Critics’ Picks

View of “Matthew Barney,” 2010.

View of “Matthew Barney,” 2010.

London

Matthew Barney

Sadie Coles HQ | Balfour Mews
9 Balfour Mews
January 27–March 6, 2010

Norman Mailer’s writings were a linchpin for Matthew Barney’s “Cremaster” cycle, 1995–2002. Now, Barney has returned to the late author’s work, transforming Mailer’s version of ancient Egypt, as imagined in his much-maligned 1983 novel Ancient Evenings, into an alchemical vision of modern-day Detroit.

This exhibition includes several vitrines filled with storyboards for past and future Barney performances, which are structured around an ancient Egyptian belief that the soul passes through seven stages after death. The storyboards are full of references to Mailer and Motor City, as are the drawings and sculptures that make up the rest of the show. For example, there are broken badges from Chrysler Imperials and toy Pontiac Firebirds, alongside worn paperback copies of Ancient Evenings and portraits of Mailer emblazoned with gold and silver phoenixes.

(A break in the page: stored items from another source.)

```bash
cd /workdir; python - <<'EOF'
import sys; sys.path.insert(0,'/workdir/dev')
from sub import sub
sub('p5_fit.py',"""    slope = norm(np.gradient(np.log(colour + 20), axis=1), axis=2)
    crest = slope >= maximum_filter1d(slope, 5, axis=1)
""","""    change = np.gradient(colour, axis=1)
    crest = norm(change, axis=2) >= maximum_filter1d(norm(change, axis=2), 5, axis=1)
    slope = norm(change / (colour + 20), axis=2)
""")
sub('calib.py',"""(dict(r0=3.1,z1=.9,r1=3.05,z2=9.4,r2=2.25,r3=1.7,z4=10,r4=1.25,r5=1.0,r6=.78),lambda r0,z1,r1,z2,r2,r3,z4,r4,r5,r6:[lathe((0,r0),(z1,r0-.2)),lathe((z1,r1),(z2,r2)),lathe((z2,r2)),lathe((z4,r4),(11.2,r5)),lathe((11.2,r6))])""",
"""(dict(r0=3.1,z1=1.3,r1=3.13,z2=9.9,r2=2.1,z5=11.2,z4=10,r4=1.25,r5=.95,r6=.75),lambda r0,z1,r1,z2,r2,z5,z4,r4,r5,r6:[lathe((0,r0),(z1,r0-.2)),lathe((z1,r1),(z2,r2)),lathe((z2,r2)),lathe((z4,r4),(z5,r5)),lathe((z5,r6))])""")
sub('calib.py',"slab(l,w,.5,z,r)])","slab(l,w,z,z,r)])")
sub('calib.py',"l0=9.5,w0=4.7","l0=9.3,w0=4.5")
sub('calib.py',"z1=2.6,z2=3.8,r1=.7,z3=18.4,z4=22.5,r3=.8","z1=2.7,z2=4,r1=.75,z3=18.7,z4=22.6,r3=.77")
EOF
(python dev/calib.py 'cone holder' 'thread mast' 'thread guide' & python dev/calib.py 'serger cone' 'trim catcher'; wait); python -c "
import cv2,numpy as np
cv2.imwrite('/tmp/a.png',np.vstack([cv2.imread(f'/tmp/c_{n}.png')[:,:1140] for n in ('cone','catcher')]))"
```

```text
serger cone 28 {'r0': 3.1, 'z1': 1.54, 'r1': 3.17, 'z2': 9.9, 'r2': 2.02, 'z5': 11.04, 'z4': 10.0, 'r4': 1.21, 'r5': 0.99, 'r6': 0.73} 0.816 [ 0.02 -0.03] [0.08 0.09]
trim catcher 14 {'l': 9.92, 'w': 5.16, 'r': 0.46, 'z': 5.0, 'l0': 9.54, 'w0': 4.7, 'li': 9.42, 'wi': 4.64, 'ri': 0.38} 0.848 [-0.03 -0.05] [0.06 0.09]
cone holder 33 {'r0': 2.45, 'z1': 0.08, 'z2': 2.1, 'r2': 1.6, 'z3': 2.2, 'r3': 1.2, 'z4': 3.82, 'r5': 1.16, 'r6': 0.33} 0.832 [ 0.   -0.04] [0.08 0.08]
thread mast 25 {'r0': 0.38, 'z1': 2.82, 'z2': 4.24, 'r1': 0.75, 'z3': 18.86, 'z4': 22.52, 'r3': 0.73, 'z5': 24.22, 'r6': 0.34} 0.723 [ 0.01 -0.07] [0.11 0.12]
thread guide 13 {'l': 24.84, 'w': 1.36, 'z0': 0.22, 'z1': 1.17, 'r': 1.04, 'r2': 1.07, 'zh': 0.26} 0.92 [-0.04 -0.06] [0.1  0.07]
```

Mailer’s mentor Ernest Hemingway, who spent numerous summers in Michigan, features prominently, too—in photos, and more morbidly, in references to his shotgun suicide. Mailer’s link to Detroit isn’t immediately clear, though one possible tie can be found in Barney’s film Cremaster 2, 1999, in which Mailer plays the escapologist Harry Houdini (Houdini died in Detroit on Halloween of 1926). Barney also adds another Michigan specter to his masculine cosmology here—the late performance artist and Detroit native James Lee Byars. Byars takes several forms throughout the exhibition, fulfilling a role similar to that of Richard Serra in Cremaster 3, 2002: that of a pastiche “father” whom Barney simultaneously embraces and usurps. Thus Barney positions himself as the heir to a tradition of American performance art stretching back through Byars to Houdini’s escape acts.

Barney’s resurrection of Houdini, Byars, Mailer, and Hemingway is characteristic: Hubris and the cheating of death have always been essential elements in his work. Ultimately, this exhibition’s significance is as a preface to what lies ahead. It paves the way for the next stage of Barney’s American epic, which looks like it will be every bit as complex and controversial as the “Cremaster” cycle.